Sin embargo, Alexander sabía que no hay nada fácil en la vida, no hay días fáciles ni elecciones fáciles ni salidas fáciles.

Sólo tenía una vida, era lo único que tenía. Y en junio de 1942., Alexander partió hacia Lazarevo, sosteniendo su vida en las manos.

La encontró en la ribera del Kama, preciosa y recuperada, no sólo con el fulgor de antaño sino con otro fulgor aún más claro y poderoso. Mirara hacia donde mirara, Tatiana siempre reflejaba la luz.

No tardaron en descender hasta la orilla del poderoso río Kama. Ella bajó con él, sin mirar atrás.

Tatiana nunca sabría lo que había significado su inocencia para él, el pecador impenitente que había visto y hecho tantas cosas poco santas. Pero Alexander lo sabía, lo sentía a través de ella, y sabia que si Tatiana había decidido entregarse a él en la tienda plantada en la orilla del Kama era porque él era el único hombre al que había deseado, el único al que había amado jamás.

Llevaba demasiado tiempo soñando con verla desnuda, hermosa y desnuda, preparada para aceptarlo.

La abrazó. Tenía miedo de hacerle daño. Hasta entonces nunca había estado con una muchacha virgen, ni siquiera sabía si debía hacer algo especial. Tatiana iba a bautizarlo con su cuerpo. Alexander dejaba de existir: el hombre que había sido hasta entonces iba a morir y a renacer en el interior de un corazón perfecto, de un alma perfecta que estaba dispuesta a entregarse como un regalo de Dios. Entregarse a él, por él.

Pensó que Tatiana no tenía a nadie en el mundo. A nadie, sólo a él. Igual que él.

Antes del ejército, Alexander tenía a sus padres, pero ya no podía contar con ellos.

Antes de la Unión Soviética tenía a sus abuelos y a una tía, pero tampoco podía contar con ellos.

Antes de la Unión Soviética tenía a Estados Unidos, pero tampoco podía contar ya con Estados Unidos.

En los últimos cinco años de su vida había estado con mujeres de las que ya no recordaba los nombres ni las caras, mujeres que para él no significaban más que un rato agradable en una noche de sábado.

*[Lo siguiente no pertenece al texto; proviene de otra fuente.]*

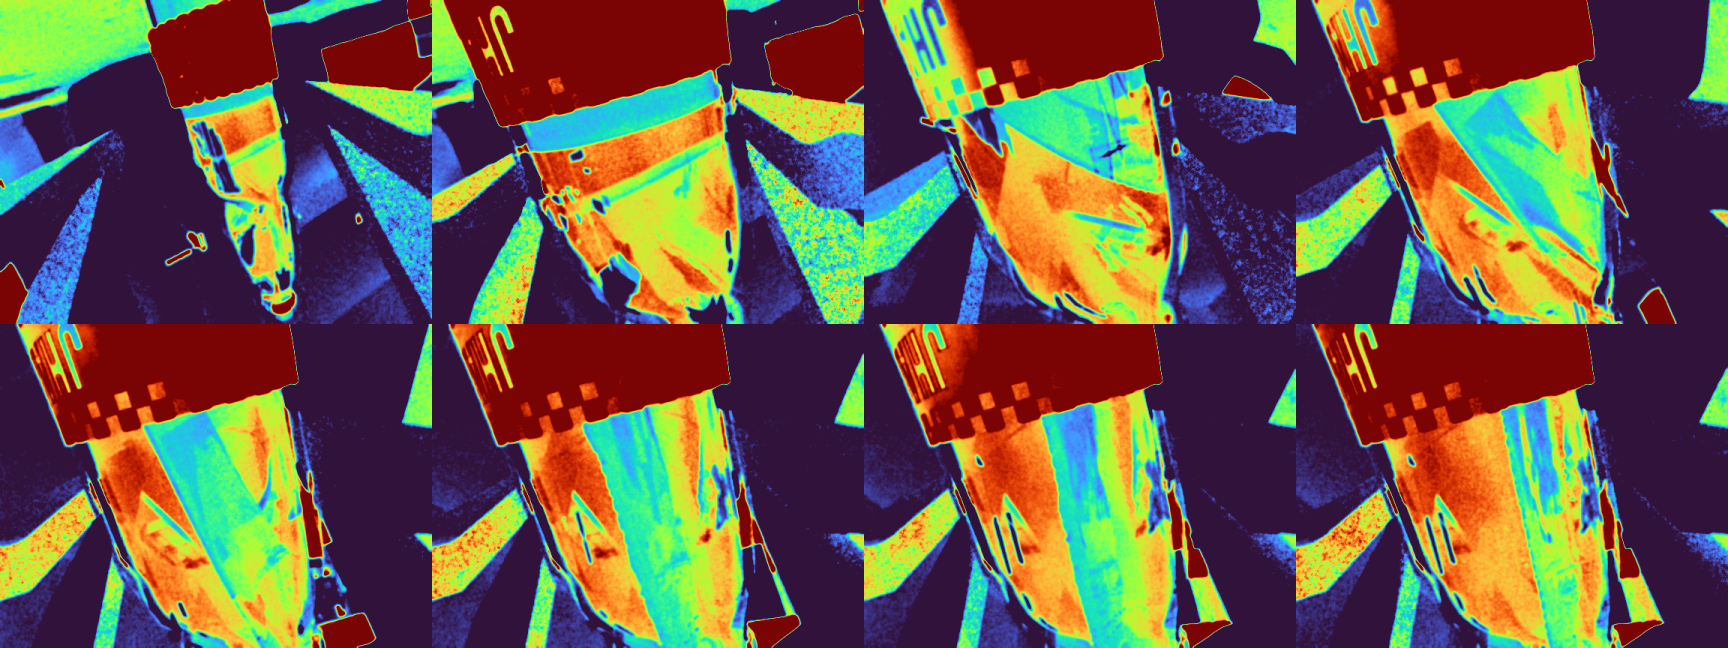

Con ellas establecía vínculos fugaces, que desaparecían en cuanto el momento terminaba. No había nada perdurable en el Ejército Rojo, ni en la Unión Soviética, ni en el interior de Alexander.

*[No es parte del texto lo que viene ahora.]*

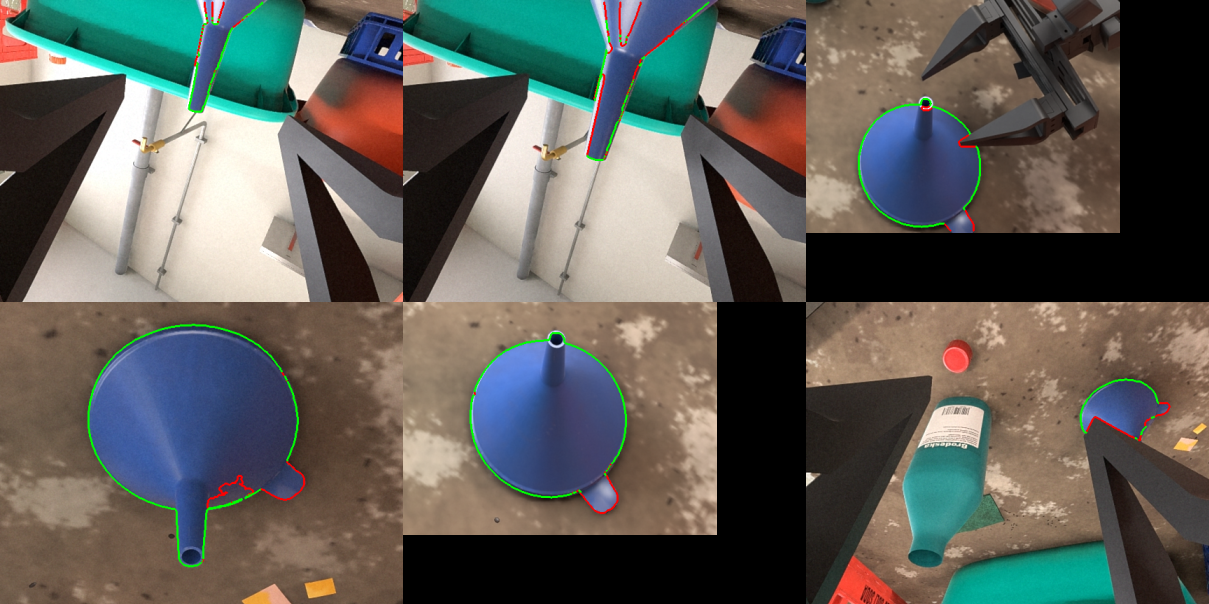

En los últimos cinco años de su vida había vivido rodeado de mujeres jóvenes que podían morir en cualquier momento, delante de él, mientras las protegía, mientras las salvaba, mientras las llevaba de vuelta a la base. Los vínculos que establecía con ellas eran reales pero transitorios. Alexander conocía mejor que nadie la fragilidad de la vida en la guerra soviética.

Sin embargo, Tatiana había perdurado más allá del hambre, se había abierto camino sobre la nieve del Volga y había conseguido llegar hasta su tienda para enseñarle que en la vida había una sola cosa permanente. En el tapiz de la existencia de Alexander había un único hilo que no podría romperse con la muerte, el dolor, la distancia, el tiempo, la guerra o el comunismo. «No hay nada capaz de romperlo -susurró Tatiana. Y con su aliento, su cuerpo y sus labios, añadió-; Mientras yo esté en el mundo, mientras respire, tú perdurarás, soldado.»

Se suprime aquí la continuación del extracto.